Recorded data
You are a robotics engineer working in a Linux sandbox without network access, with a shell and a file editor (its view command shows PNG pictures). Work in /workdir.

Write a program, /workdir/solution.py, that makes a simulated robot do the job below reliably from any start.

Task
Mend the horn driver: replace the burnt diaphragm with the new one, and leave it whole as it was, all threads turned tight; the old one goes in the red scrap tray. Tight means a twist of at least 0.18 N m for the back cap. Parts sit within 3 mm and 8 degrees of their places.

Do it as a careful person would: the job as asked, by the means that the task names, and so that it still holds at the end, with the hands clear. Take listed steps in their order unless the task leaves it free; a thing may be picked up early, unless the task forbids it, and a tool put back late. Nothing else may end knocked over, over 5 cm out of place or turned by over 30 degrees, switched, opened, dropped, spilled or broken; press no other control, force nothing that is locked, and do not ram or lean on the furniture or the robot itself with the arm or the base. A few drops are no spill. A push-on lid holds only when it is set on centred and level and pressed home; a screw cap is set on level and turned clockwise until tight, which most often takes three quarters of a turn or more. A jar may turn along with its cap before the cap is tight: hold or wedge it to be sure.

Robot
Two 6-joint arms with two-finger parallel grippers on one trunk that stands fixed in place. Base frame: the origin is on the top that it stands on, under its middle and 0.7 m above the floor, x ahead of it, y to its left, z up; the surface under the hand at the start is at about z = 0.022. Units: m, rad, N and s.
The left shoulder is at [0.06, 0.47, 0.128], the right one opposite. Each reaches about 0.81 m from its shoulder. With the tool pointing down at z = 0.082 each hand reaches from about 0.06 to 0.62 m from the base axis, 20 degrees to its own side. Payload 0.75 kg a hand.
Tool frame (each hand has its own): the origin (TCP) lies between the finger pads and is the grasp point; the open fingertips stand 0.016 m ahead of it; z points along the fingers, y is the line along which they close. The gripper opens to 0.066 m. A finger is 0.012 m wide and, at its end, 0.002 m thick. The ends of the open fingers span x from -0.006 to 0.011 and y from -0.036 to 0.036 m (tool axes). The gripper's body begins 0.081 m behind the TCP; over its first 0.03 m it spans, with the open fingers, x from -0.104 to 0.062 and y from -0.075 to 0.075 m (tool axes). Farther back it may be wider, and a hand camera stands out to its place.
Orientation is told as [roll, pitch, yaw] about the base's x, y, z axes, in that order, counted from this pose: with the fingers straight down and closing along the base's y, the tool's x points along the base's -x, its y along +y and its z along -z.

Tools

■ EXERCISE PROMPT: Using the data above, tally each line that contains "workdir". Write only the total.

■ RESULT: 2